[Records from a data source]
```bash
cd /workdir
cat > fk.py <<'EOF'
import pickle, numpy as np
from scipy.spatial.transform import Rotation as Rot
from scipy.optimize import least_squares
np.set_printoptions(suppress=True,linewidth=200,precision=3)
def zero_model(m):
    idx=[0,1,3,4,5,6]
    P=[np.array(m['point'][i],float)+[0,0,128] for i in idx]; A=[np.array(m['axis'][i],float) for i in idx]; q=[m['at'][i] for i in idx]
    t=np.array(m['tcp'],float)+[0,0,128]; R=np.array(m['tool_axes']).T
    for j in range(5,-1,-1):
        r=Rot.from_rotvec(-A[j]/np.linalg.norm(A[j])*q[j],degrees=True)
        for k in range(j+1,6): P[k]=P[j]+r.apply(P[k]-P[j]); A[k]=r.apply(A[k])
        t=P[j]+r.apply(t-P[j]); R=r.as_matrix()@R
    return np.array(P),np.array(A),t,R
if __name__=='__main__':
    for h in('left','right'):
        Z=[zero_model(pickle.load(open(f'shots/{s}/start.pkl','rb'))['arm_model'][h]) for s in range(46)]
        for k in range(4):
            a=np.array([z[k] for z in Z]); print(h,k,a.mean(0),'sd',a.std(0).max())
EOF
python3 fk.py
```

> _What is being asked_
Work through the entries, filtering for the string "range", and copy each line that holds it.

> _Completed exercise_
    for j in range(5,-1,-1):
        for k in range(j+1,6): P[k]=P[j]+r.apply(P[k]-P[j]); A[k]=r.apply(A[k])
        Z=[zero_model(pickle.load(open(f'shots/{s}/start.pkl','rb'))['arm_model'][h]) for s in range(46)]
        for k in range(4):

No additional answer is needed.